Friday, February 24, 2017

5 Questions New Business Owners Need to Ask About Estimated Taxes

Transitioning from being a full-time employee to an entrepreneur means approaching the way you do taxes differently. For anyone who is new to being self-employed (from a sole proprietor to a part-time business owner), your tax obligations now include filing an annual return and paying an estimated quarterly tax.

What is this tax and how often do you have to pay it, anyway? Here’s what first-time entrepreneurs need to know about their quarterly estimated taxes.

1. What’s the difference between estimated tax and self-employment tax?

Before we go any further, it’s a good idea to define what both of these taxes are and why they matter for self-employed workers, as well as whether or not you need to make a payment.

Estimated taxes. According to the IRS, estimated tax payments are made on income that is not subject to withholding tax. This can include your self-employment income or income like interest, dividends, business earnings, or capital gains, to name a few. While many entrepreneurs often forget to make these payments, it’s important to pay estimated taxes since these taxes pay income tax, self-employment tax, and alternative minimum tax.
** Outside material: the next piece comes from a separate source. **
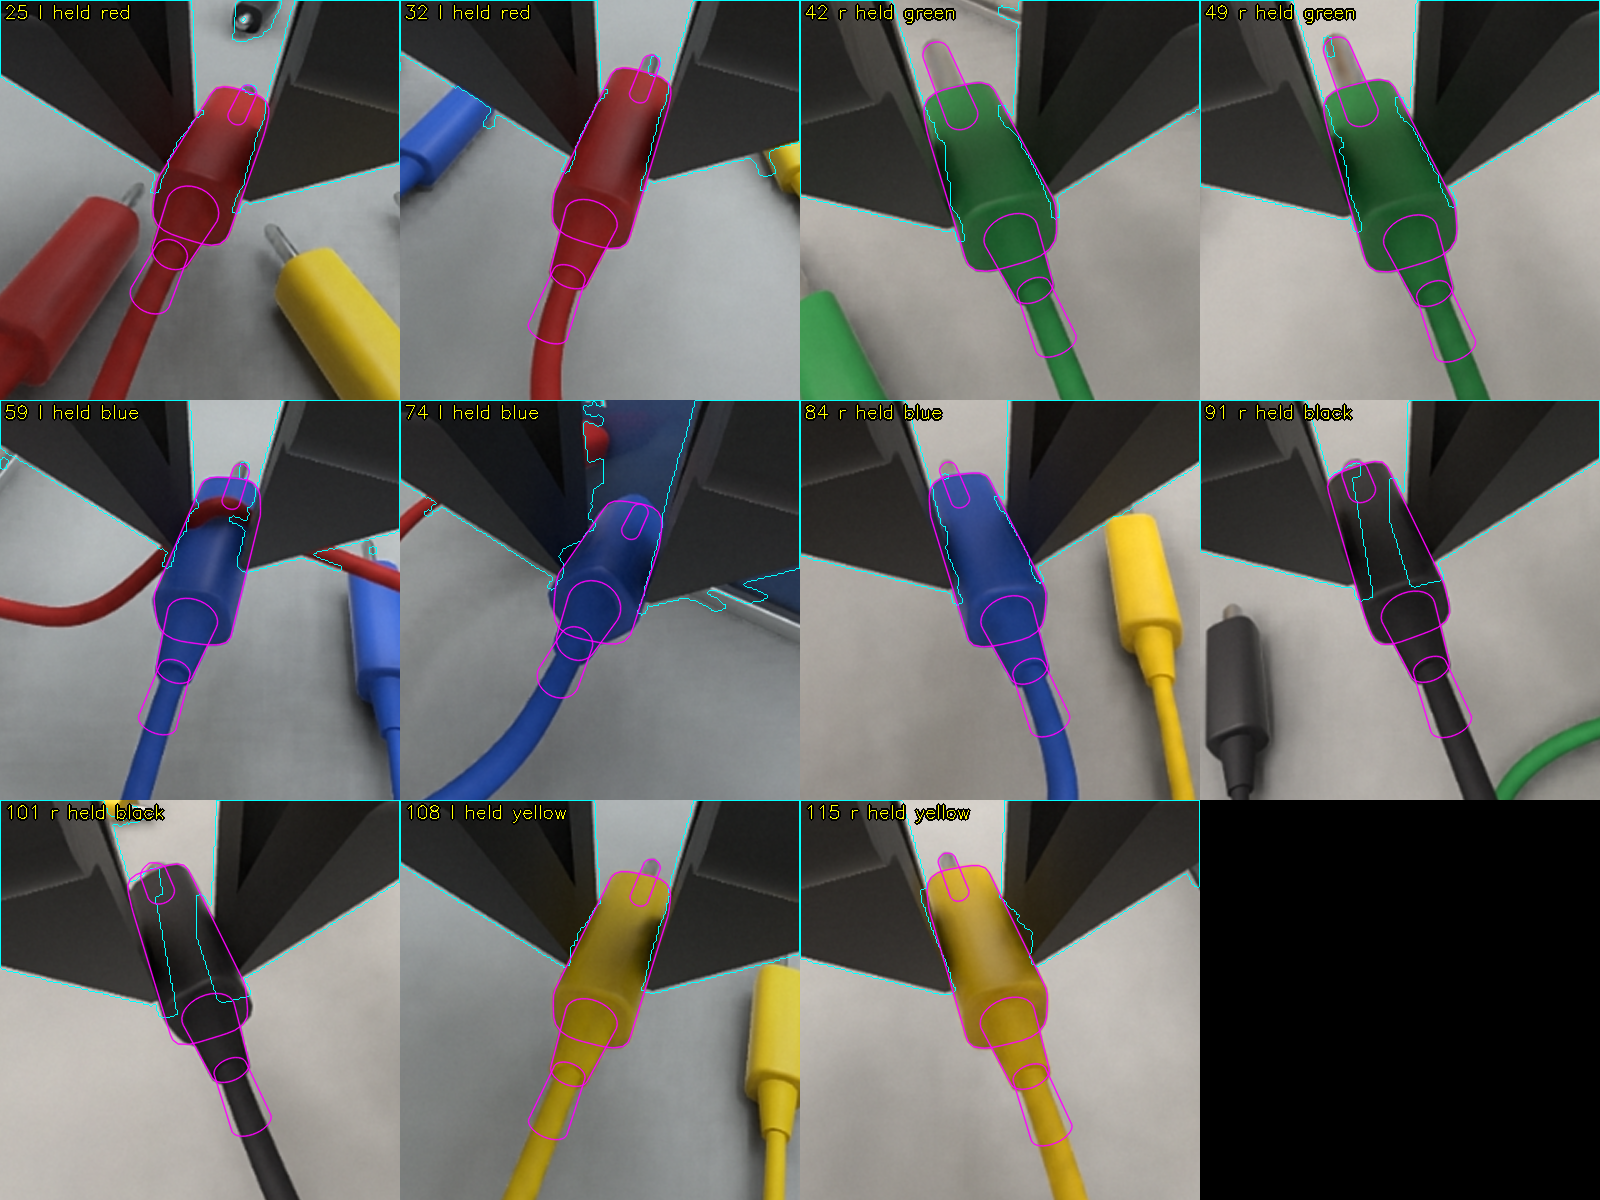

Self-employment taxes: Abbreviated as “SE tax,” this covers Social Security and Medicare taxes for self-employed workers, just as these taxes would be withheld from the pay of a regular full-time employee. In order to figure out what you need to pay for this tax, you will need to subtract your business expenses from your business income; this will determine either your net profit or net loss. For a net profit, your expenses need to be less than your income; for a net loss, your expenses are more than your income. For any self-employment earnings that are $400 or more, you will also need to file an income tax return.

2. When do I have to make estimated tax payments?

This all goes back to the tax name: quarterly. Usually, these payments are made in four equal installments. If you make the payments in unequal amounts, note the amount of each payment to keep from underpaying or overpaying the IRS. Overpayments will result in a tax refund while underpayments will mean writing a bigger check to the IRS when you file your tax return.

What happens if you don’t make a payment? Whether you accidentally forget to pay, make the payment late, or don’t pay enough tax, you may be charged a penalty.

3. What forms do I use to pay estimated tax?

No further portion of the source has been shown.